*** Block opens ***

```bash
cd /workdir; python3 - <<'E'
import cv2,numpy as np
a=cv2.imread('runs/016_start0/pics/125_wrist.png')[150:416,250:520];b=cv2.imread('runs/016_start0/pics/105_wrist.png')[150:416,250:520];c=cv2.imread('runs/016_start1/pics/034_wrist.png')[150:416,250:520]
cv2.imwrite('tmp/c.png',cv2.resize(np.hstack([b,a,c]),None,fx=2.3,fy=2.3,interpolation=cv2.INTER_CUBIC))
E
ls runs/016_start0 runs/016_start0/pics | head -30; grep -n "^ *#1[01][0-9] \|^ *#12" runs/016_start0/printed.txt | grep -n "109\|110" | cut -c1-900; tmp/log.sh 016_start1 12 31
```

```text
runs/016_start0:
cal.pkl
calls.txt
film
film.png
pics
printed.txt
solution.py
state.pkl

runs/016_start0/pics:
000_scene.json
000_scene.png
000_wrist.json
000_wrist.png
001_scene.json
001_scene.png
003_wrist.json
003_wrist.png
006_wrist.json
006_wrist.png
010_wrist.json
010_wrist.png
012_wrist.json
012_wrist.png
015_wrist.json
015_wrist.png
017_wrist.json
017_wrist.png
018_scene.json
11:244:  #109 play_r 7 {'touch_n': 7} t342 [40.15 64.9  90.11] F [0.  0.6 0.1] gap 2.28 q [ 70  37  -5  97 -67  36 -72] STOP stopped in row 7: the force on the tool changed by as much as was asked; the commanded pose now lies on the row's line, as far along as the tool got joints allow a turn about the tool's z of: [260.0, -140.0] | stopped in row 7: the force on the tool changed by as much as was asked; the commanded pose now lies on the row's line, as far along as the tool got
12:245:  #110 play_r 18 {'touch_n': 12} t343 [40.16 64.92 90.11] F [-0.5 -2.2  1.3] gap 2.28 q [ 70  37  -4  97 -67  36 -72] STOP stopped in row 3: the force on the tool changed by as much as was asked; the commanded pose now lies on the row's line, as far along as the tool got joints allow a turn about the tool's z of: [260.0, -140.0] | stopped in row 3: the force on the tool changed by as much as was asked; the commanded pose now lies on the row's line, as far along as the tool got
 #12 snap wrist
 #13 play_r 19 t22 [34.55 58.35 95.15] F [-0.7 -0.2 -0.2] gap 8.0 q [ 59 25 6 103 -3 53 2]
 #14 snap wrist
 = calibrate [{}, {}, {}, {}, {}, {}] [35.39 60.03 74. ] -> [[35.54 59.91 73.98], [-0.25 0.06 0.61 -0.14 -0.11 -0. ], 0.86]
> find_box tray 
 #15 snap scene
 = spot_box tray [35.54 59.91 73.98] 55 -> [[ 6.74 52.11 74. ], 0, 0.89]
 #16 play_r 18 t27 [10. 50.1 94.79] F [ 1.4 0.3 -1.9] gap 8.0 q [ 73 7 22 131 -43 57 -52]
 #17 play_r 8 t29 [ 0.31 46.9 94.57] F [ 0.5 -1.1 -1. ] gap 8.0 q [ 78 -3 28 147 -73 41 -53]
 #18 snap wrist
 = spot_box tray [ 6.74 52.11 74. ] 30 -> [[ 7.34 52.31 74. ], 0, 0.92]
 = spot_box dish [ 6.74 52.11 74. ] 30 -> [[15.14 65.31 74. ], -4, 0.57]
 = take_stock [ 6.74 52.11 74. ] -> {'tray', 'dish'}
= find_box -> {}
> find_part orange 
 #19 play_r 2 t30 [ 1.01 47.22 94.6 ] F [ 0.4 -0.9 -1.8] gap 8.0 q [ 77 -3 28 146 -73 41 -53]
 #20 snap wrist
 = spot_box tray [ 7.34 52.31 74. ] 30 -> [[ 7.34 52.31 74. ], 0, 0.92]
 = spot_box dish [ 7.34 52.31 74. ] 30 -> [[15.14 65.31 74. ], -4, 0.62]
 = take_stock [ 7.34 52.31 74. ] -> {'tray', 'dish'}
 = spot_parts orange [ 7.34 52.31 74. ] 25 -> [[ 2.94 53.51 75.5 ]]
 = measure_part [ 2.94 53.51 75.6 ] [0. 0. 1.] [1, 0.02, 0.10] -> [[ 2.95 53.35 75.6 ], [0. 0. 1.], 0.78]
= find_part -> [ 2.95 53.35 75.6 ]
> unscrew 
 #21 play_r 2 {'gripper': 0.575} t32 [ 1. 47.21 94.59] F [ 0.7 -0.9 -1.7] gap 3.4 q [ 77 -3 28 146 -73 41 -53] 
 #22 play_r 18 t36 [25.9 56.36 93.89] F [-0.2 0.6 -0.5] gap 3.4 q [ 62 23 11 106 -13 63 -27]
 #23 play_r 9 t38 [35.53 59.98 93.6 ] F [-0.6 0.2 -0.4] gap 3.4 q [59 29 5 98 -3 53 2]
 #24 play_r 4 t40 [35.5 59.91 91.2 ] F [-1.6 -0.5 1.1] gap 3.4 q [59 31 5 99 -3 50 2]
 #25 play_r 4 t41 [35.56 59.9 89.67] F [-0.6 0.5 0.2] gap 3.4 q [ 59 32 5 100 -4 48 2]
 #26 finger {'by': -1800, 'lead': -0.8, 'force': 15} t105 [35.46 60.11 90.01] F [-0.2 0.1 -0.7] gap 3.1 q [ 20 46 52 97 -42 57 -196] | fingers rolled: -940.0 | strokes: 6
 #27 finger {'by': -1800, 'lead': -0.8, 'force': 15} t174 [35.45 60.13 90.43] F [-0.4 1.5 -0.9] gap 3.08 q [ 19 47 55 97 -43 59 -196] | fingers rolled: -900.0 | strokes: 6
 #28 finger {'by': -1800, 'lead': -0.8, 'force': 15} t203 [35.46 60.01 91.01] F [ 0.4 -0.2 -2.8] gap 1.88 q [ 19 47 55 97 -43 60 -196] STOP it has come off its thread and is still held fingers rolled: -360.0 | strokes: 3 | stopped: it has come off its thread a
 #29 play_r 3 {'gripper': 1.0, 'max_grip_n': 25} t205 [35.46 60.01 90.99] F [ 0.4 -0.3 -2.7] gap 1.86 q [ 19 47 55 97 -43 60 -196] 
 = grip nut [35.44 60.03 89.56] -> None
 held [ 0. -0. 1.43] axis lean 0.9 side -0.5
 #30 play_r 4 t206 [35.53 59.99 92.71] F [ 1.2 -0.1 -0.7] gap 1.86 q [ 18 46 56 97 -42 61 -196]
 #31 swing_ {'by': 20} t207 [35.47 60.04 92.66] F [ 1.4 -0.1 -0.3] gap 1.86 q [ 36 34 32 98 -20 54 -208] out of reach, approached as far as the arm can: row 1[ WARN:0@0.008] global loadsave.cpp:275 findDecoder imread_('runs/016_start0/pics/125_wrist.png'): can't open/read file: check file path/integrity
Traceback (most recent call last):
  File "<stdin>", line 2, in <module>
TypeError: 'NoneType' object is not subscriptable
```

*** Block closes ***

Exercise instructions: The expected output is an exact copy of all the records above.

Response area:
```bash
cd /workdir; python3 - <<'E'
import cv2,numpy as np
a=cv2.imread('runs/016_start0/pics/125_wrist.png')[150:416,250:520];b=cv2.imread('runs/016_start0/pics/105_wrist.png')[150:416,250:520];c=cv2.imread('runs/016_start1/pics/034_wrist.png')[150:416,250:520]
cv2.imwrite('tmp/c.png',cv2.resize(np.hstack([b,a,c]),None,fx=2.3,fy=2.3,interpolation=cv2.INTER_CUBIC))
E
ls runs/016_start0 runs/016_start0/pics | head -30; grep -n "^ *#1[01][0-9] \|^ *#12" runs/016_start0/printed.txt | grep -n "109\|110" | cut -c1-900; tmp/log.sh 016_start1 12 31
```

```text
runs/016_start0:
cal.pkl
calls.txt
film
film.png
pics
printed.txt
solution.py
state.pkl

runs/016_start0/pics:
000_scene.json
000_scene.png
000_wrist.json
000_wrist.png
001_scene.json
001_scene.png
003_wrist.json
003_wrist.png
006_wrist.json
006_wrist.png
010_wrist.json
010_wrist.png
012_wrist.json
012_wrist.png
015_wrist.json
015_wrist.png
017_wrist.json
017_wrist.png
018_scene.json
11:244:  #109 play_r 7 {'touch_n': 7} t342 [40.15 64.9  90.11] F [0.  0.6 0.1] gap 2.28 q [ 70  37  -5  97 -67  36 -72] STOP stopped in row 7: the force on the tool changed by as much as was asked; the commanded pose now lies on the row's line, as far along as the tool got joints allow a turn about the tool's z of: [260.0, -140.0] | stopped in row 7: the force on the tool changed by as much as was asked; the commanded pose now lies on the row's line, as far along as the tool got
12:245:  #110 play_r 18 {'touch_n': 12} t343 [40.16 64.92 90.11] F [-0.5 -2.2  1.3] gap 2.28 q [ 70  37  -4  97 -67  36 -72] STOP stopped in row 3: the force on the tool changed by as much as was asked; the commanded pose now lies on the row's line, as far along as the tool got joints allow a turn about the tool's z of: [260.0, -140.0] | stopped in row 3: the force on the tool changed by as much as was asked; the commanded pose now lies on the row's line, as far along as the tool got
 #12 snap wrist
 #13 play_r 19 t22 [34.55 58.35 95.15] F [-0.7 -0.2 -0.2] gap 8.0 q [ 59 25 6 103 -3 53 2]
 #14 snap wrist
 = calibrate [{}, {}, {}, {}, {}, {}] [35.39 60.03 74. ] -> [[35.54 59.91 73.98], [-0.25 0.06 0.61 -0.14 -0.11 -0. ], 0.86]
> find_box tray 
 #15 snap scene
 = spot_box tray [35.54 59.91 73.98] 55 -> [[ 6.74 52.11 74. ], 0, 0.89]
 #16 play_r 18 t27 [10. 50.1 94.79] F [ 1.4 0.3 -1.9] gap 8.0 q [ 73 7 22 131 -43 57 -52]
 #17 play_r 8 t29 [ 0.31 46.9 94.57] F [ 0.5 -1.1 -1. ] gap 8.0 q [ 78 -3 28 147 -73 41 -53]
 #18 snap wrist
 = spot_box tray [ 6.74 52.11 74. ] 30 -> [[ 7.34 52.31 74. ], 0, 0.92]
 = spot_box dish [ 6.74 52.11 74. ] 30 -> [[15.14 65.31 74. ], -4, 0.57]
 = take_stock [ 6.74 52.11 74. ] -> {'tray', 'dish'}
= find_box -> {}
> find_part orange 
 #19 play_r 2 t30 [ 1.01 47.22 94.6 ] F [ 0.4 -0.9 -1.8] gap 8.0 q [ 77 -3 28 146 -73 41 -53]
 #20 snap wrist
 = spot_box tray [ 7.34 52.31 74. ] 30 -> [[ 7.34 52.31 74. ], 0, 0.92]
 = spot_box dish [ 7.34 52.31 74. ] 30 -> [[15.14 65.31 74. ], -4, 0.62]
 = take_stock [ 7.34 52.31 74. ] -> {'tray', 'dish'}
 = spot_parts orange [ 7.34 52.31 74. ] 25 -> [[ 2.94 53.51 75.5 ]]
 = measure_part [ 2.94 53.51 75.6 ] [0. 0. 1.] [1, 0.02, 0.10] -> [[ 2.95 53.35 75.6 ], [0. 0. 1.], 0.78]
= find_part -> [ 2.95 53.35 75.6 ]
> unscrew 
 #21 play_r 2 {'gripper': 0.575} t32 [ 1. 47.21 94.59] F [ 0.7 -0.9 -1.7] gap 3.4 q [ 77 -3 28 146 -73 41 -53] 
 #22 play_r 18 t36 [25.9 56.36 93.89] F [-0.2 0.6 -0.5] gap 3.4 q [ 62 23 11 106 -13 63 -27]
 #23 play_r 9 t38 [35.53 59.98 93.6 ] F [-0.6 0.2 -0.4] gap 3.4 q [59 29 5 98 -3 53 2]
 #24 play_r 4 t40 [35.5 59.91 91.2 ] F [-1.6 -0.5 1.1] gap 3.4 q [59 31 5 99 -3 50 2]
 #25 play_r 4 t41 [35.56 59.9 89.67] F [-0.6 0.5 0.2] gap 3.4 q [ 59 32 5 100 -4 48 2]
 #26 finger {'by': -1800, 'lead': -0.8, 'force': 15} t105 [35.46 60.11 90.01] F [-0.2 0.1 -0.7] gap 3.1 q [ 20 46 52 97 -42 57 -196] | fingers rolled: -940.0 | strokes: 6
 #27 finger {'by': -1800, 'lead': -0.8, 'force': 15} t174 [35.45 60.13 90.43] F [-0.4 1.5 -0.9] gap 3.08 q [ 19 47 55 97 -43 59 -196] | fingers rolled: -900.0 | strokes: 6
 #28 finger {'by': -1800, 'lead': -0.8, 'force': 15} t203 [35.46 60.01 91.01] F [ 0.4 -0.2 -2.8] gap 1.88 q [ 19 47 55 97 -43 60 -196] STOP it has come off its thread and is still held fingers rolled: -360.0 | strokes: 3 | stopped: it has come off its thread a
 #29 play_r 3 {'gripper': 1.0, 'max_grip_n': 25} t205 [35.46 60.01 90.99] F [ 0.4 -0.3 -2.7] gap 1.86 q [ 19 47 55 97 -43 60 -196] 
 = grip nut [35.44 60.03 89.56] -> None
 held [ 0. -0. 1.43] axis lean 0.9 side -0.5
 #30 play_r 4 t206 [35.53 59.99 92.71] F [ 1.2 -0.1 -0.7] gap 1.86 q [ 18 46 56 97 -42 61 -196]
 #31 swing_ {'by': 20} t207 [35.47 60.04 92.66] F [ 1.4 -0.1 -0.3] gap 1.86 q [ 36 34 32 98 -20 54 -208] out of reach, approached as far as the arm can: row 1[ WARN:0@0.008] global loadsave.cpp:275 findDecoder imread_('runs/016_start0/pics/125_wrist.png'): can't open/read file: check file path/integrity
Traceback (most recent call last):
  File "<stdin>", line 2, in <module>
TypeError: 'NoneType' object is not subscriptable
```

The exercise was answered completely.